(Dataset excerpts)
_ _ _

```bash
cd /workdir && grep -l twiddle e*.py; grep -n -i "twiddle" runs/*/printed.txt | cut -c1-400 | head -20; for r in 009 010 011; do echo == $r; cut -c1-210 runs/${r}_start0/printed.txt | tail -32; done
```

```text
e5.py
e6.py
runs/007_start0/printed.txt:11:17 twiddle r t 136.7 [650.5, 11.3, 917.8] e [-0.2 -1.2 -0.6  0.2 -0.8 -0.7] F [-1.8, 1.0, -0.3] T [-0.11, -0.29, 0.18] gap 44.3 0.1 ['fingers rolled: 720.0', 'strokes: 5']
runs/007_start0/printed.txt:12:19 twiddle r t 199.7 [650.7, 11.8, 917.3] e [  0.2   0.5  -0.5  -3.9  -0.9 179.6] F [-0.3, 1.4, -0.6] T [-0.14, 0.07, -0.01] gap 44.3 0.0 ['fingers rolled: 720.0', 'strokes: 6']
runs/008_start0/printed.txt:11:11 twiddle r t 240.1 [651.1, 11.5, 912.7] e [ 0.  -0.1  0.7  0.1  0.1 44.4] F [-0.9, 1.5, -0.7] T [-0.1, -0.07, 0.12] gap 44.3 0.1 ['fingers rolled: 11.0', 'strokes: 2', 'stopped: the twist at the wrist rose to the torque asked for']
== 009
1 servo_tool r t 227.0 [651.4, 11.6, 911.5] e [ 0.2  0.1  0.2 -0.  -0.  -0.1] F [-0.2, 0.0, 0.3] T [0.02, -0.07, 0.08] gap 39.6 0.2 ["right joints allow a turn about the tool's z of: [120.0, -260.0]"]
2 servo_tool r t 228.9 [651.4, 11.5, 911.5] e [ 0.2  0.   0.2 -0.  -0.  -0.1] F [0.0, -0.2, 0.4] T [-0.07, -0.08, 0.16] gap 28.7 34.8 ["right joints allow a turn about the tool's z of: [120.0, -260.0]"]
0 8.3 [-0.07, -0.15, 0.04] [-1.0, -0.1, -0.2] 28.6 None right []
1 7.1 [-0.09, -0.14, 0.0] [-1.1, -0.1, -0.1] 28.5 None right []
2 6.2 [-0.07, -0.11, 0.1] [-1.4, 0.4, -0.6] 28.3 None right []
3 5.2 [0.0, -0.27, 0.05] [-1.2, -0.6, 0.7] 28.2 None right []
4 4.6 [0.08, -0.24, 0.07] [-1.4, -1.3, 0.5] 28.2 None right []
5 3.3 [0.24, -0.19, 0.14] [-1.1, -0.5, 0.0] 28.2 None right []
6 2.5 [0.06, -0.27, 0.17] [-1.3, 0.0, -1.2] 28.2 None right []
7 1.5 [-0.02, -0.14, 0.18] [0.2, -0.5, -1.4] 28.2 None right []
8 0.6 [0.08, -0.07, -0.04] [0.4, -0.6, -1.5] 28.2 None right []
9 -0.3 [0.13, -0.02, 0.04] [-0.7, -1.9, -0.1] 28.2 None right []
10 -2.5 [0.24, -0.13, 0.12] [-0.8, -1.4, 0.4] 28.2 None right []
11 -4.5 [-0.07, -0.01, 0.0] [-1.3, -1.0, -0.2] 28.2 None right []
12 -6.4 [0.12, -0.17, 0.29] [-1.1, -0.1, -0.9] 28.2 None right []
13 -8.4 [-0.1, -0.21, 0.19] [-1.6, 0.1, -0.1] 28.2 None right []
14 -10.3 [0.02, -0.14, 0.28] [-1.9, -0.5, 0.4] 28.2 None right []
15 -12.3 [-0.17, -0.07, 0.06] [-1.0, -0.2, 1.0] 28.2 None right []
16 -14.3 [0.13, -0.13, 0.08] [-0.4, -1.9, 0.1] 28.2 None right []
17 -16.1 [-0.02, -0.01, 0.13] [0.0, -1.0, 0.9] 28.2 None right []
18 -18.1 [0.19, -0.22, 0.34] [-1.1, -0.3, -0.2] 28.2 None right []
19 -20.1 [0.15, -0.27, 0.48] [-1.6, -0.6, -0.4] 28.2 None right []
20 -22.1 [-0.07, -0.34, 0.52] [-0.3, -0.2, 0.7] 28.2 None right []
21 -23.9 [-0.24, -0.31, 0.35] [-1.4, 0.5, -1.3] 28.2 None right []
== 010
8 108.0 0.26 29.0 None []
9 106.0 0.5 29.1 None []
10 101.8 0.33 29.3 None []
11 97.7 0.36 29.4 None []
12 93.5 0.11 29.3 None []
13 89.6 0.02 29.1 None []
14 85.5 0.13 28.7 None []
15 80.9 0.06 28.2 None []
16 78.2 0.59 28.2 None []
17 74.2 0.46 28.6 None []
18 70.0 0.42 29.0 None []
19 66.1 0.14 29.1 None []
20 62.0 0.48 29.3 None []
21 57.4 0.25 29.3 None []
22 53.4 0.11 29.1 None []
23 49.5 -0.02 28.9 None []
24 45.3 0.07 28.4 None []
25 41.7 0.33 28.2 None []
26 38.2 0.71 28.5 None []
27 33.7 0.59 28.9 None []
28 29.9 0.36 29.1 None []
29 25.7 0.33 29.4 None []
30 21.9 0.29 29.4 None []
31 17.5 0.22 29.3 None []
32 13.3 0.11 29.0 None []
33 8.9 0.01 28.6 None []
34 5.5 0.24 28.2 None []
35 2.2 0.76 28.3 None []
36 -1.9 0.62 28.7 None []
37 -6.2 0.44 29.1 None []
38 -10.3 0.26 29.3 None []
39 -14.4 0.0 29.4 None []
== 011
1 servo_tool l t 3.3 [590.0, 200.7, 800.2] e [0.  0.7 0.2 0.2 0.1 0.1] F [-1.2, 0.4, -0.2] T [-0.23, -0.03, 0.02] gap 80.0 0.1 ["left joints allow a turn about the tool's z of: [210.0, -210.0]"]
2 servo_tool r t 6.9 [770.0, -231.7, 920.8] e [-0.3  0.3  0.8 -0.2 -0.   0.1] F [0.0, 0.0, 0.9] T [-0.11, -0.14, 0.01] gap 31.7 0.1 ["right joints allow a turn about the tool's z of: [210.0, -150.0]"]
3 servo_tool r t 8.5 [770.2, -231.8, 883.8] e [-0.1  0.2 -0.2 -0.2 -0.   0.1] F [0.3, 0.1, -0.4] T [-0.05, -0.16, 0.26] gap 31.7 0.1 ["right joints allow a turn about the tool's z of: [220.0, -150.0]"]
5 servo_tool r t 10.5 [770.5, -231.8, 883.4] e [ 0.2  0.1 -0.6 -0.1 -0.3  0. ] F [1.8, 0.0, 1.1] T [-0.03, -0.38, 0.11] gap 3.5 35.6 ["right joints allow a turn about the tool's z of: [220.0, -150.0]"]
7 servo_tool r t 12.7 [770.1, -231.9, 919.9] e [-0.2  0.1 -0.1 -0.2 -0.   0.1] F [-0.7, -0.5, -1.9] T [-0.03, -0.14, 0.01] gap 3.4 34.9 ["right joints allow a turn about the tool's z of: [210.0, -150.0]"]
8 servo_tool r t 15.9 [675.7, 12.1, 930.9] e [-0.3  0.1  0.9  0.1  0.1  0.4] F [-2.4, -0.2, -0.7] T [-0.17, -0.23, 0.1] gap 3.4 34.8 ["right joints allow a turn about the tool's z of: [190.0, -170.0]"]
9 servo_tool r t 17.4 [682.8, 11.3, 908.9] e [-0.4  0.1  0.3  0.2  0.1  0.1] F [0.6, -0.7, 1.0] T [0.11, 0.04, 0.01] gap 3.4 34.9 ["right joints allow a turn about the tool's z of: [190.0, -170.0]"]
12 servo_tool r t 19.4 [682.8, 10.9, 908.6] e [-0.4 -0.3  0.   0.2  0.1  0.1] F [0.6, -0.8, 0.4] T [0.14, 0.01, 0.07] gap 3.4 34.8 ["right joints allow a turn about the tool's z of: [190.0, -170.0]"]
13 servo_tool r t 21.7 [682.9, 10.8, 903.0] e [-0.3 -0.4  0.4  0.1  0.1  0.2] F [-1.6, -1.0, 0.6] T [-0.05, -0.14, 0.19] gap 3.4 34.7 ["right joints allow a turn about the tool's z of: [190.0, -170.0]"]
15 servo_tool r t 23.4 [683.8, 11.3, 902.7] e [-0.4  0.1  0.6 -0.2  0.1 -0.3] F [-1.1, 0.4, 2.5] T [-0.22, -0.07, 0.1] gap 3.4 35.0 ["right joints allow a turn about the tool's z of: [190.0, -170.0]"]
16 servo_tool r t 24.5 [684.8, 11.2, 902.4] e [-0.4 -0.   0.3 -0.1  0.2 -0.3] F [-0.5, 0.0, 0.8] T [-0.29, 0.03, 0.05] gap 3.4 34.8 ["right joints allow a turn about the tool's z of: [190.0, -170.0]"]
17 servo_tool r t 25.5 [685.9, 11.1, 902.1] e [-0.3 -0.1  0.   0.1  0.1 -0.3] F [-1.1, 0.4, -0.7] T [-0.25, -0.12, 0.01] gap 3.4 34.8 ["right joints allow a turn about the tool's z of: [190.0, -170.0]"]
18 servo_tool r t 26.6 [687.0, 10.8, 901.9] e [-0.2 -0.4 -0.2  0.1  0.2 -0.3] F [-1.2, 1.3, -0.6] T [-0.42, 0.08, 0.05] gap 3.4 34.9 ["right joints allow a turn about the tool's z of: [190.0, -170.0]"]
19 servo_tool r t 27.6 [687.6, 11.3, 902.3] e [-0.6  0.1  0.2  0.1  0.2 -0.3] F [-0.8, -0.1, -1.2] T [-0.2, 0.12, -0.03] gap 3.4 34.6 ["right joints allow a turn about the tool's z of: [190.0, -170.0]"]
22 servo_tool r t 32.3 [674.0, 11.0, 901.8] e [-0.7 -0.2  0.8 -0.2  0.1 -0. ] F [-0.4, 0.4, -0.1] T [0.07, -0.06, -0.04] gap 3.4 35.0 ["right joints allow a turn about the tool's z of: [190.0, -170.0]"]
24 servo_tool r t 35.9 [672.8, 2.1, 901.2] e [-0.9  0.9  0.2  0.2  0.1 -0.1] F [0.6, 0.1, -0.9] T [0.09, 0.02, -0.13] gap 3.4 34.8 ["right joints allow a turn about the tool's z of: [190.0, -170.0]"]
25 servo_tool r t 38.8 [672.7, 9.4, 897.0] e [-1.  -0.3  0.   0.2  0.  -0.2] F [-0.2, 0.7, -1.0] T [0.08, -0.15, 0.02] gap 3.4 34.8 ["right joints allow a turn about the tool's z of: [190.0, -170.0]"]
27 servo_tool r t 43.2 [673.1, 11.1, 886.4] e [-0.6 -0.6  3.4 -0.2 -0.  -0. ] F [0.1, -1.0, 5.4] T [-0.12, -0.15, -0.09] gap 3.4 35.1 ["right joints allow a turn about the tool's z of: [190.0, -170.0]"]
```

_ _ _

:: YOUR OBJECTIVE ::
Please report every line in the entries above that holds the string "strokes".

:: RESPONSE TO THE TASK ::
runs/007_start0/printed.txt:11:17 twiddle r t 136.7 [650.5, 11.3, 917.8] e [-0.2 -1.2 -0.6  0.2 -0.8 -0.7] F [-1.8, 1.0, -0.3] T [-0.11, -0.29, 0.18] gap 44.3 0.1 ['fingers rolled: 720.0', 'strokes: 5']
runs/007_start0/printed.txt:12:19 twiddle r t 199.7 [650.7, 11.8, 917.3] e [  0.2   0.5  -0.5  -3.9  -0.9 179.6] F [-0.3, 1.4, -0.6] T [-0.14, 0.07, -0.01] gap 44.3 0.0 ['fingers rolled: 720.0', 'strokes: 6']
runs/008_start0/printed.txt:11:11 twiddle r t 240.1 [651.1, 11.5, 912.7] e [ 0.  -0.1  0.7  0.1  0.1 44.4] F [-0.9, 1.5, -0.7] T [-0.1, -0.07, 0.12] gap 44.3 0.1 ['fingers rolled: 11.0', 'strokes: 2', 'stopped: the twist at the wrist rose to the torque asked for']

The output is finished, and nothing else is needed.